Nothing brings me greater joy," she says as she shows off the facilities.

She has a library, as well as a computer centre (unfortunately, the computers were stolen), separate rooms for boys and girls, and rooms where destitute moms stay with their kids.

Khoza was only eight years old when she was attacked and raped by a family member.

"He raped me on several occasions and threatened to hurt me if I said anything."

She believes that as a victim, her fear was detected by other perpetrators and resulted in her being raped again and again at the ages of 12, 16 and 20.

"I had a mom who brought in different boyfriends. I didn't have proper school clothes or shoes.
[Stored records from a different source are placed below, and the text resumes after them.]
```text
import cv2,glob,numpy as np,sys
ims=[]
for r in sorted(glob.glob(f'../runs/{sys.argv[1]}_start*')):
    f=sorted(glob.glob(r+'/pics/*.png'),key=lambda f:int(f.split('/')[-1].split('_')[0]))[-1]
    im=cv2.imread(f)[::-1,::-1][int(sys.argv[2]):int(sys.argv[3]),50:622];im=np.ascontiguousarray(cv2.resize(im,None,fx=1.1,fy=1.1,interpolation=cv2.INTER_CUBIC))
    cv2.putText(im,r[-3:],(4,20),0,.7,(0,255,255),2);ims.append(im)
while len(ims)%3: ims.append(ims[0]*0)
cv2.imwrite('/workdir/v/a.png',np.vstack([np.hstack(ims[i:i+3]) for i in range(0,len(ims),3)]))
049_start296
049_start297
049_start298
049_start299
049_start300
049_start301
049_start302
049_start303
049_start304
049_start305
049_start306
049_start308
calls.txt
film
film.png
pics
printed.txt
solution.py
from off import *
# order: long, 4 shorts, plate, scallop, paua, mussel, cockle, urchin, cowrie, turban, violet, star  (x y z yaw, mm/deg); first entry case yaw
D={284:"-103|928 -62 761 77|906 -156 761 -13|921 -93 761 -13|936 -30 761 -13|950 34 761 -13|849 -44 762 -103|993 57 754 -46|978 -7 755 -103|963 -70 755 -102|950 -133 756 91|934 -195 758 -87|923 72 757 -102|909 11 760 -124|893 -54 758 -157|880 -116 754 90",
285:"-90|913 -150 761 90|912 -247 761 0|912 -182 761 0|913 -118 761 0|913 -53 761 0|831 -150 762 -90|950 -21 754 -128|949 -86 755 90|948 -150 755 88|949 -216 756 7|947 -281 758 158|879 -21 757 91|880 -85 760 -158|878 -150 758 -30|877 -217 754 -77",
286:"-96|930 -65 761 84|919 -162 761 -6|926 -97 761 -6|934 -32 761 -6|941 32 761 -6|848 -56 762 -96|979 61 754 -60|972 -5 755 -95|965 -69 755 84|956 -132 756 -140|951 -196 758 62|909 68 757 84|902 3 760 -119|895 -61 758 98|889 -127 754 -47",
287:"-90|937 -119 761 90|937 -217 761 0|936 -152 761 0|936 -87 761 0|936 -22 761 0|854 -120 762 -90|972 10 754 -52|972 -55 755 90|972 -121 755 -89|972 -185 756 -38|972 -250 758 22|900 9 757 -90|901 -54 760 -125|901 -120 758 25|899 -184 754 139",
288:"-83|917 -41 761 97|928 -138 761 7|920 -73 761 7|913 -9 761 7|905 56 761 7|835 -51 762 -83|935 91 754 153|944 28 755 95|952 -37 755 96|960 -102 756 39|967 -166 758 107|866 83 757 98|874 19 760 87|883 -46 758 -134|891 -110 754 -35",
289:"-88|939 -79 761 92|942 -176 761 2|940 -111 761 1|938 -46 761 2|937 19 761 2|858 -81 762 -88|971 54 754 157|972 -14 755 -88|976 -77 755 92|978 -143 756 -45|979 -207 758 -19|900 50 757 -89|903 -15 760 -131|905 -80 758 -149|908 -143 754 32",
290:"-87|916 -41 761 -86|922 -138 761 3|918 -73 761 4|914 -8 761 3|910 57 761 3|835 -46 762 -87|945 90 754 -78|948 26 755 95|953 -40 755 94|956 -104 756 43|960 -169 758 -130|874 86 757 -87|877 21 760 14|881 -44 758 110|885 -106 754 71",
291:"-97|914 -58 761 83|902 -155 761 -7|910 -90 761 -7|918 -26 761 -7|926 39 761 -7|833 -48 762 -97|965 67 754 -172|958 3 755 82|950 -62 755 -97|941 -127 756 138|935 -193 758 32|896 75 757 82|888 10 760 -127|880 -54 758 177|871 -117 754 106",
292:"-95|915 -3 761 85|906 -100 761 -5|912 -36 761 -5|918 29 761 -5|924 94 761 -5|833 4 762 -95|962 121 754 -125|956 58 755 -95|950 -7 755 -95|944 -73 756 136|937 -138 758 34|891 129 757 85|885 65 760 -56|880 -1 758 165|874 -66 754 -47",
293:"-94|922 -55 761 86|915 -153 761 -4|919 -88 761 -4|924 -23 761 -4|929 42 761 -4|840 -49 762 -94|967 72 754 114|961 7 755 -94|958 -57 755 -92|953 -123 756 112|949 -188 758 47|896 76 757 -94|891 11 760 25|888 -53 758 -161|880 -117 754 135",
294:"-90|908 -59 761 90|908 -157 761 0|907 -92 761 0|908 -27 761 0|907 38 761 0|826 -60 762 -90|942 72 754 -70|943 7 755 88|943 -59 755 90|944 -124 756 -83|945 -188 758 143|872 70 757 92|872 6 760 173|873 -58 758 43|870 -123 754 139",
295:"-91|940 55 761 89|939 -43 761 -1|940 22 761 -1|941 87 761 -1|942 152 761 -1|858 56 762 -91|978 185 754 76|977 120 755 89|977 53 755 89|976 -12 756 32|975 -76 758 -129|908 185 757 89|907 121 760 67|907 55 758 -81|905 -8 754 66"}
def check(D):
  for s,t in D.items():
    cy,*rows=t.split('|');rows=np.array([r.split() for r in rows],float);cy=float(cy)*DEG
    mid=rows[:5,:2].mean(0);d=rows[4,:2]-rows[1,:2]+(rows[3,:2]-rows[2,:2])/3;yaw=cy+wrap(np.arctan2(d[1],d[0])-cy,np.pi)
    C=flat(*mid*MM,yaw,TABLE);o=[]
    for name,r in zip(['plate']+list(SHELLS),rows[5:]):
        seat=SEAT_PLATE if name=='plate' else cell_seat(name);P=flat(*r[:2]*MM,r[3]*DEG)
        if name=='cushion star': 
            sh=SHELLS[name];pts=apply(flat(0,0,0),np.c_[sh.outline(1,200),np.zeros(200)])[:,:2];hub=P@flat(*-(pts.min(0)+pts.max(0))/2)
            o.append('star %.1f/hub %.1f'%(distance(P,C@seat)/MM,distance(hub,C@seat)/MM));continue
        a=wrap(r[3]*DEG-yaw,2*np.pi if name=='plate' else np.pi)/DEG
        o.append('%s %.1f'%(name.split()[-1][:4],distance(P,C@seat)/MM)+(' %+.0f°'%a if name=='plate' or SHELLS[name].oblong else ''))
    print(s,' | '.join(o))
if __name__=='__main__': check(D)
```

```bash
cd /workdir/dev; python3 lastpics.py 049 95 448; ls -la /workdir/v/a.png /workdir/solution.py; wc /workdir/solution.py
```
I wore her 12-inch black heels to get to school while the children made fun of me. Because of the taunting and bullying, I dropped out of school and wandered these streets.

"I didn't even have food to eat and would go days without it. I was a lost soul.

"But this all changed at the age of 32 when I found God. My abusers had all died, but I forgave them as well as my mother," she says.

At 50, she says she feels 35 and shows off her recent achievement, her NQF level 7 qualification in community development from the University of Stellenbosch.

"I will not stop until I get my doctorate."

But she reiterates that she started the home "clueless" with only a passion to make a change.

"I knew that if I tell my story other women would speak up. I started by going to schools to speak to the children.

I asked for donations - people gave me R1 which I appreciated. The taxi association gave me R500 [and] I was shocked. Coca Cola stepped in and gave me a lump sum which bought this property."

Growing up she always wanted to be a singer and has finally dropped her album, Isililo, which speaks to abusers and victims.

"Today, no man will hurt me again. I will strangle him first. This music is meant to soften the hearts of men who use abuse as their power and for the women to take back their power."